- Charge: extrajudicial detention

= Khaled Ben Mustafa =

Khaled Ben Mustafa is a citizen of France who was held in extrajudicial detention in the United States Guantanamo Bay detainment camps, in Cuba.
The Department of Defense reports that Mustafa was born on January 9, 1972, in Lyon, France.
His Guantanamo Internment Serial Number was 236.

Although originally convicted in France, his trial was overturned and he was released in February 2009.
On February 17, 2010, the Court of Cassation, a higher court, ordered a re-trial of Khaled Ben Mustafa and four other men.
On January 18, 2012, Sophie Clement, the investigating magistrate in Ben Mustafa's case, requested permission from the US to travel to Guantanamo to investigate the claims Ben Mustafa and other men had made that they were tortured there.

==Official status reviews==

A Summary of Evidence memo was prepared for his tribunal. The memo accused him of the following:

a. The detainee is a member of al Qaida and supported military operations against the United States or its coalition partners:
1. In July 2001, and using a falsified Pakistani travel visa, the detainee traveled from France to London to Pakistan and finally into Jalalabad, Afghanistan.
2. The detainee traveled with other al Qaida recruits, but they were instructed to "ignore each other during the voyage."
3. When the detainee arrived in Jalalabad, he and his traveling companions were sent to the "House of the Algerians."
4. While at this location, an instructor showed the detainee how to de-assemble and re-assemble a Kalashnikov.
5. In August 2001, the detainee left by taxi for Kandahar, Afghanistan, via Kabul, to begin their training.
6. The detainee waited for ten days in Kandahar so that a larger group of around thirty people could jointly undergo training, but soon traveled back to Jalalabad.
7. In November, as the city of Jalalabad was falling, the detainee escaped to the Tora Bora Mountains and remained there during the bombardment by coalition forces.
8. The Pakistani Military Authorities arrested the detainee as he and a group of other men were trying to cross the border from Afghanistan into Pakistan.

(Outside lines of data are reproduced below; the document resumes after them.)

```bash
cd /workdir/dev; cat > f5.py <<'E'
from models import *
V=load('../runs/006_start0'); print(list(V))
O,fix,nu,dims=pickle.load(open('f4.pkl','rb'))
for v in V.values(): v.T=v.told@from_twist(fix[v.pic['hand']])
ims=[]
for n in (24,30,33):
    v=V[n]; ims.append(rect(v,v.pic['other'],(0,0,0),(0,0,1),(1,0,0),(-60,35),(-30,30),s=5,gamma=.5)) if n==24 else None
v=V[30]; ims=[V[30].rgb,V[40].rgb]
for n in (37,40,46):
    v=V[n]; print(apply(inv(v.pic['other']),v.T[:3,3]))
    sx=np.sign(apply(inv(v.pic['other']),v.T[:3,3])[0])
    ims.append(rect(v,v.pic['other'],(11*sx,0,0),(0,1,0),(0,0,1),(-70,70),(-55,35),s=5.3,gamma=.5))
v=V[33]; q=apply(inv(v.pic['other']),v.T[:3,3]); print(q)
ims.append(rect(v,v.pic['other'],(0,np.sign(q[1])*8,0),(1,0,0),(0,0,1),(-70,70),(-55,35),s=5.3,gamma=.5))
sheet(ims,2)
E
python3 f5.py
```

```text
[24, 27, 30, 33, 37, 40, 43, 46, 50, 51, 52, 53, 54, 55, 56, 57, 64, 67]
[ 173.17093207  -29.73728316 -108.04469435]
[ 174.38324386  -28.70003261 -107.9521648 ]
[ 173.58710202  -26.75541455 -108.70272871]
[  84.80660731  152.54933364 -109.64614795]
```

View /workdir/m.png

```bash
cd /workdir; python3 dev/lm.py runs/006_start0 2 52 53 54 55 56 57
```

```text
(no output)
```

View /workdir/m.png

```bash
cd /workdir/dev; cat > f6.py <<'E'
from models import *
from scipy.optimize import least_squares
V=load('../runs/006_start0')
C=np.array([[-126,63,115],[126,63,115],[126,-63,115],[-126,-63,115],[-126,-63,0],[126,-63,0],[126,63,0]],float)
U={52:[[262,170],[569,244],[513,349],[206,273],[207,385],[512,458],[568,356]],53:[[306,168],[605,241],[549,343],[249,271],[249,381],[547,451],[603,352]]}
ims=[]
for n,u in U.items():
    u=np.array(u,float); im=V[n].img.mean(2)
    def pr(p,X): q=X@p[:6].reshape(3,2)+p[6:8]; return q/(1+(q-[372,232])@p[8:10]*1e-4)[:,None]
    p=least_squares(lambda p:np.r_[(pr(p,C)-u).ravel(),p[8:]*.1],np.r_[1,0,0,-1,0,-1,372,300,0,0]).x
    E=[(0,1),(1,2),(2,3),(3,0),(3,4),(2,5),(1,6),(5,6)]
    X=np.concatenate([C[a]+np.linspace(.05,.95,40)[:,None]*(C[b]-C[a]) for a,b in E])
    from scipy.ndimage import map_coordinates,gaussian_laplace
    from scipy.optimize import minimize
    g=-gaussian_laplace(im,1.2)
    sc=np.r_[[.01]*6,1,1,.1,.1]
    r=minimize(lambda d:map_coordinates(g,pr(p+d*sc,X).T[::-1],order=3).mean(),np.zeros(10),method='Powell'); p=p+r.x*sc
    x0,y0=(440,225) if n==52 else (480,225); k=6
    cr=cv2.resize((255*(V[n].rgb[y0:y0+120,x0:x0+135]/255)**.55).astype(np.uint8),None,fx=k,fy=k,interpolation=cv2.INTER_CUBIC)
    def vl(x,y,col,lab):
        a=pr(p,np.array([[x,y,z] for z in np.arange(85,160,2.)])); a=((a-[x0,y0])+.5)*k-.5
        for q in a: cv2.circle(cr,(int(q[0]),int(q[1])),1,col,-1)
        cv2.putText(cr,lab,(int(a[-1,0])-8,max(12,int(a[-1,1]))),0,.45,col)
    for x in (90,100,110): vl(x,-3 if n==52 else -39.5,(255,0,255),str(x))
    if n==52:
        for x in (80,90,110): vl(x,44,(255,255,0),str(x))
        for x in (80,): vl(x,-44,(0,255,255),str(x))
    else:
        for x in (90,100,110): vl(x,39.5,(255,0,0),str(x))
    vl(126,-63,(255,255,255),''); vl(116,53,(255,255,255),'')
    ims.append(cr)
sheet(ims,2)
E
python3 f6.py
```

===Formerly secret Joint Task Force Guantanamo assessment===

On April 25, 2011, whistleblower organization WikiLeaks published formerly secret assessments drafted by Joint Task Force Guantanamo analysts.
Ben Mustafa assessment was three pages long, and recommended transfer to another country.
His assessment was signed by camp commandant Jay W. Hood.

==Comments on the June 10, 2006 simultaneous death of three Guantanamo detainees==

On June 23, 2006, Mustafa wrote about the deaths of the three detainees Mana Shaman Allabardi al Tabi, Yasser Talal al Zahrani and Ali Abdullah Ahmed who died on June 10, 2006, in Guantanamo.
Mustafa knew all three men.
He said Yasser had invited him to visit him, in Saudi Arabia, once they were released. This suggested to Mustafa that Yasser really didn't commit suicide. Mustafa said all three men had memorized the entire Koran.

==French trial==

Khaled Ben Mustafa, and four other French citizens, were convicted in 2007 of "criminal association with a terrorist enterprise."
They had their convictions overturned on appeal on February 24, 2009. Their convictions were overturned because they were based on interrogations conducted in Guantanamo, and the interrogations were conducted by French security officials, not law enforcement officials.

On February 17, 2010, a higher court of appeals, the Court of Cessations, re-instated the charges against the six men. On January 20, 2011, Mustafa's lawyers cited diplomatic cables published by whistleblower organization WikiLeaks which they argued showed inappropriate cooperation between French and American officials.
On January 18, 2012, Sophie Clement, the Chief Investigating Magistrate in the six men's case, requested permission to go to Guantanamo, to investigate the claims of Ben Mustafa and the other men that they had been tortured. She requested access to the internal documents about the men.

According to the Associated Press,
Philippe Meilhac, Ben Mustafa's lawyer, described Clement's request as "unprecedented":

This [request] is unprecedented. But it's normal that the judge leading the investigation approach those concerned at Guantanamo to verify these claims.